Mastering The Corkscrew Punch
The corkscrew punch isn’t as effective at opening up cuts these days since boxers have a lot more protection on their hands. However, it still lands with more than enough devastating power to put fighters away.
The corkscrew punch technique isn’t limited to any single type of punch. You can corkscrew a hook, cross, or overhand punch.
The corkscrew technique isn’t as popular these days since it can be a complex technique to master. However, it can still be a powerful weapon when thrown correctly. Agile fighters tend to have the most considerable advantage when it comes to executing this technique.
Now that we’ve gone over the fundamentals of the corkscrew punch, let’s take a look at some of some ways you can use it inside the ring:
1) Corkscrewing Straight Punches
The corkscrew technique is easier with straight punches than any other type of punch. Your straight punches are your jab and cross.

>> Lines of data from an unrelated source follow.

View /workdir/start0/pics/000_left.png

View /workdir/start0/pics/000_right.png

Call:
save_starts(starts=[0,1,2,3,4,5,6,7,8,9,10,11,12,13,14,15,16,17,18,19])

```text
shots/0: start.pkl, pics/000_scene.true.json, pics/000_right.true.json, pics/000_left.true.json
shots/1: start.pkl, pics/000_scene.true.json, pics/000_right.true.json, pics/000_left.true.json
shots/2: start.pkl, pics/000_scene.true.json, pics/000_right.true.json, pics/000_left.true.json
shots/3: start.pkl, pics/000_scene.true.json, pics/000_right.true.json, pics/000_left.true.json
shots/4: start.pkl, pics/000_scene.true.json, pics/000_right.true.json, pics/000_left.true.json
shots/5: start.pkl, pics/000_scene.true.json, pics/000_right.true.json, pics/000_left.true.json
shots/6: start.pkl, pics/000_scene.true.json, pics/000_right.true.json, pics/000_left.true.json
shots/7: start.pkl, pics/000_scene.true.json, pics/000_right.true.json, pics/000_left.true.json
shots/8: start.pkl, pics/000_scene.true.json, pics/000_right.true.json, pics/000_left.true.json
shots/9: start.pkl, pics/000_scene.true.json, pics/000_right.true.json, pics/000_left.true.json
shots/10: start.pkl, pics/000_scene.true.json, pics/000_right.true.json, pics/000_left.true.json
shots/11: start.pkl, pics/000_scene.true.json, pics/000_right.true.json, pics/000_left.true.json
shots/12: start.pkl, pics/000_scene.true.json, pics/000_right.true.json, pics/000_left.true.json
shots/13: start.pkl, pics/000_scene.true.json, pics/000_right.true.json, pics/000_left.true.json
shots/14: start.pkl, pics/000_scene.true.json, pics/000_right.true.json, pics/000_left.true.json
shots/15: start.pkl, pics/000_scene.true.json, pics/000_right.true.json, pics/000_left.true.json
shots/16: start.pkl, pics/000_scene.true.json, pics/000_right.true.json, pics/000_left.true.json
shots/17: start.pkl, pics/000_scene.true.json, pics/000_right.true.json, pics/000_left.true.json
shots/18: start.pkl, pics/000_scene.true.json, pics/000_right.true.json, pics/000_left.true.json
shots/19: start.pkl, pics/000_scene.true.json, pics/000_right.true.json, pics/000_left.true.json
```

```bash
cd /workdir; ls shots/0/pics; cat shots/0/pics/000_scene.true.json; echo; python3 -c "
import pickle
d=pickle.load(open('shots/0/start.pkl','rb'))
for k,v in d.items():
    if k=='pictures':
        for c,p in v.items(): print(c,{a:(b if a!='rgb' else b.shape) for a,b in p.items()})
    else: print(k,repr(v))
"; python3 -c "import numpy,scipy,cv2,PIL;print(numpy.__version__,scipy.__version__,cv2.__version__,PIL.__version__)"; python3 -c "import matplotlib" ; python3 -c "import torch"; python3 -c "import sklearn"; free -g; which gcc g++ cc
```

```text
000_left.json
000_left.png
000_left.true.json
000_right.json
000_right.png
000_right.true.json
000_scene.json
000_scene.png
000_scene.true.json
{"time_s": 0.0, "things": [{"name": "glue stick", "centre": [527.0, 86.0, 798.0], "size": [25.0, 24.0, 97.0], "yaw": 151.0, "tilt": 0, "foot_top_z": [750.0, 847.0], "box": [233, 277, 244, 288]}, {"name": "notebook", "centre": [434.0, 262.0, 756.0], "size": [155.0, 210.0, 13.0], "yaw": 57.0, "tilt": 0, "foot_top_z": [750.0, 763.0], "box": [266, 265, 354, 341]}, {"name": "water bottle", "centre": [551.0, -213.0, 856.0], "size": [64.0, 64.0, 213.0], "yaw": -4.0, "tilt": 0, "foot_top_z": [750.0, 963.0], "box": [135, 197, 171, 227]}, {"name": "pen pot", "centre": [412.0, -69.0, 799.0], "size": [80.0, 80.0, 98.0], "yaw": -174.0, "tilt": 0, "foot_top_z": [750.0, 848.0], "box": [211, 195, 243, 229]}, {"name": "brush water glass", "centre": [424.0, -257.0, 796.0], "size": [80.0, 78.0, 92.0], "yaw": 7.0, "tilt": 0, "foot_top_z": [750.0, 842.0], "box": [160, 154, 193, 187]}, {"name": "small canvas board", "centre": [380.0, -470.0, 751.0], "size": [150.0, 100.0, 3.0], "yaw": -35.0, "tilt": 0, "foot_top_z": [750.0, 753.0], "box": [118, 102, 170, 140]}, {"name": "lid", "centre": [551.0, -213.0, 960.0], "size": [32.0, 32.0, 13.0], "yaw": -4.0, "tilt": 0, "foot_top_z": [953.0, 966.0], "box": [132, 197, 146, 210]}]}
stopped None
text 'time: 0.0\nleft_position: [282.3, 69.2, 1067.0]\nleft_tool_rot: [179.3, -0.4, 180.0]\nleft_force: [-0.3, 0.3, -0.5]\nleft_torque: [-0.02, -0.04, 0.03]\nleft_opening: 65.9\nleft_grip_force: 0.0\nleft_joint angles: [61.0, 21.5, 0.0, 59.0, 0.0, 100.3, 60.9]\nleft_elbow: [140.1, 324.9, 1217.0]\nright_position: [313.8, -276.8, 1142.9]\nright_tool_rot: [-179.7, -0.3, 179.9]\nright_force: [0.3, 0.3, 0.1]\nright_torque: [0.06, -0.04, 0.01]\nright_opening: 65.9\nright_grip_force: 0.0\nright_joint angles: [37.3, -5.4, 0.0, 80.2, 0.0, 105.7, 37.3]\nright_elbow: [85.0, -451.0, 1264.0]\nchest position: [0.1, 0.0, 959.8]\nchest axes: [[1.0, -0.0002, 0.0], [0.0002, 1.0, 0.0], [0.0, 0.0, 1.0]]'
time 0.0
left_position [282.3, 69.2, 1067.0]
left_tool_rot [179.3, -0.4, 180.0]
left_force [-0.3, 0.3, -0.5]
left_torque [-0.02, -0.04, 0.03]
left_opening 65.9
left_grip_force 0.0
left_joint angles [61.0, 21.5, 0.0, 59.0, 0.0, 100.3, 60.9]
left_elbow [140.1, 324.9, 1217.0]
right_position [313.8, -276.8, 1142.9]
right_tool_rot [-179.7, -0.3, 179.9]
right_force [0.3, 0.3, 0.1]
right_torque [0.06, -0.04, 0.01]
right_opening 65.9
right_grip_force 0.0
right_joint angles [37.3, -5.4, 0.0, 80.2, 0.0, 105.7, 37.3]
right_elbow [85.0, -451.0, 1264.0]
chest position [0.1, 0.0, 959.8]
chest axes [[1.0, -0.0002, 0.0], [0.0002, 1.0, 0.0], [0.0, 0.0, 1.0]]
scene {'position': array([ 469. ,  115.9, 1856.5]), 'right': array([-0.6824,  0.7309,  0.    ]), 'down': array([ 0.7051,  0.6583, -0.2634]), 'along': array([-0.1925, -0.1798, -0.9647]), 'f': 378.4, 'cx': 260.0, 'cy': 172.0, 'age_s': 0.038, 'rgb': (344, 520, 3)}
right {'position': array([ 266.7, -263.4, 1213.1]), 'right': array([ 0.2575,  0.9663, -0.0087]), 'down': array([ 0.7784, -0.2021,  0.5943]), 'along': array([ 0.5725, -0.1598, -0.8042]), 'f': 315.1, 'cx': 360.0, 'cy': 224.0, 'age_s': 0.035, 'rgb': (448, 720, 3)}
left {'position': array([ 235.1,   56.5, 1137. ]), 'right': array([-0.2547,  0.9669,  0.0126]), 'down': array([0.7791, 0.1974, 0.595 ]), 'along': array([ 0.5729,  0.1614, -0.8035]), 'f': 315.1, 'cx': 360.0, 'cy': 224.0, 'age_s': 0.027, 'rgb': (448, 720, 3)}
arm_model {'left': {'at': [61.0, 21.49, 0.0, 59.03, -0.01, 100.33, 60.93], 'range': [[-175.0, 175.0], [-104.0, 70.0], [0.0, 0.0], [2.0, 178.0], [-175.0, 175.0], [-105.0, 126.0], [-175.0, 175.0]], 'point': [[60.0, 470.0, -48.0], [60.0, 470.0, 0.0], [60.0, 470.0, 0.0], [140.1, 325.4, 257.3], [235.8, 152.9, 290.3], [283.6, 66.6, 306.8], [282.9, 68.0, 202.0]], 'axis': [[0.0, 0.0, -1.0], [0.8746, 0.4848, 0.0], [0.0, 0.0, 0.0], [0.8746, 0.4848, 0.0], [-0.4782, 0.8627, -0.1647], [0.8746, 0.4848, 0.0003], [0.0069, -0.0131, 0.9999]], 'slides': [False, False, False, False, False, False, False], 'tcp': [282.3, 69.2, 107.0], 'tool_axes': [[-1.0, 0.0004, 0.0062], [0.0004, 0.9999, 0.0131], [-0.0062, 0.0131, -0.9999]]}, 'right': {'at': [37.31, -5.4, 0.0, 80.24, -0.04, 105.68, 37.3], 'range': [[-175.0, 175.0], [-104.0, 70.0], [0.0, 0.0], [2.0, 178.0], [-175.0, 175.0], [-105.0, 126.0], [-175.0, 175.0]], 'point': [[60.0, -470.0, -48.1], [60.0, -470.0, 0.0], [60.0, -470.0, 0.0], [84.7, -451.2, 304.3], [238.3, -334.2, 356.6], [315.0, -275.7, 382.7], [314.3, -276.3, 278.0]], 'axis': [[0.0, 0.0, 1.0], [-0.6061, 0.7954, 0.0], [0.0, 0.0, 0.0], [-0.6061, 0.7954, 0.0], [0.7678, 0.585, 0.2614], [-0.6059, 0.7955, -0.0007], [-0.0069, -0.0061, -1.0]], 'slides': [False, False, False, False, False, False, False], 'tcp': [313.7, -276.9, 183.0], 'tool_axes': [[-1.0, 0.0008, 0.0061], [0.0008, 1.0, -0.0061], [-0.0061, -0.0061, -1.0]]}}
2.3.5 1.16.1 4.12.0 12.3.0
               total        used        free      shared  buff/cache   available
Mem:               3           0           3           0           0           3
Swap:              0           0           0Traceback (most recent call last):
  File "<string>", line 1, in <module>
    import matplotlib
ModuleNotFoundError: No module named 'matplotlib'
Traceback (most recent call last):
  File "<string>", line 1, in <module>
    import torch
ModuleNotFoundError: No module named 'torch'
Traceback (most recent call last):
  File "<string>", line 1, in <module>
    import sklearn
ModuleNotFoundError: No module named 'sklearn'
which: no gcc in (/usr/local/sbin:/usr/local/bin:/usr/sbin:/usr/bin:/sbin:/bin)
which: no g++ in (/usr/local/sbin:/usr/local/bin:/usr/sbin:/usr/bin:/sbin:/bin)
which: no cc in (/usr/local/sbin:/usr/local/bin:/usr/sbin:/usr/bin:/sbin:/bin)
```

To corkscrew a straight punch, you simply rotate your arm as you simultaneously extend your fist. Your palm should be facing down when the punch makes contact.
2) Corkscrewing Hooks To The Head
Rotate your arm while throwing the punch to corkscrew a hook or an overhand. To increase the power of your punch, make sure your elbow is at the same level as your hand when throwing a hook and slightly higher if throwing an overhand.
3) Corkscrewing Uppercuts
Using the corkscrew technique with uppercuts is typically the most challenging for most boxers to master since it doesn’t follow the same mechanics. You have to reverse the motion of the technique when throwing an uppercut.
Instead of rotating your arm inwards, you rotate them outward when corkscrewing your arm. This lines up your elbow with your fists, adding more power to the strike. It’s a savvy way to land powerful uppercuts up close and tight.
Here are some pointers that will help you refine your techniques:
1) Use Your Forearm To Generate Power In Your Wrist
Your forearms should always be engaged when you throw a punch, and the corkscrew punch is no exception. Keep your elbow in line with your wrist when throwing the technique. Throwing a punch without lining up your wrist with your elbow significantly reduces the power it lands with.
This means your elbows should shoot forward, moving in the same line as your wrist when throwing a jab. Your elbows should swing across when throwing a hook, and your elbow should move upward with your wrist when throwing an uppercut.
2) Rotate Your Entire Arm When Using The Technique
The corkscrew punch involves rotating your entire arm from your shoulders down to your fist. You want to start the punch with your palms at a horizontal angle, meaning your want your palms facing downward. This action naturally activates your elbow as you throw the punch, making it easier to corkscrew your arm.
3) Pick Your Poison
Maintaining a horizontal angle makes it easier to throw the corkscrew punch, but it also makes it more challenging to defend against it. Your elbows should be pointing downward when defending in a basic stance, but maintaining a horizontal angle forces them out, opening up your defense.
In practice, your palms will likely be facing inward when you’re throwing the corkscrew punch. This allows you to throw the technique without opening up your defense. Matter of fact, corkscrewing up your arm raises your shoulders, protecting your head from blows.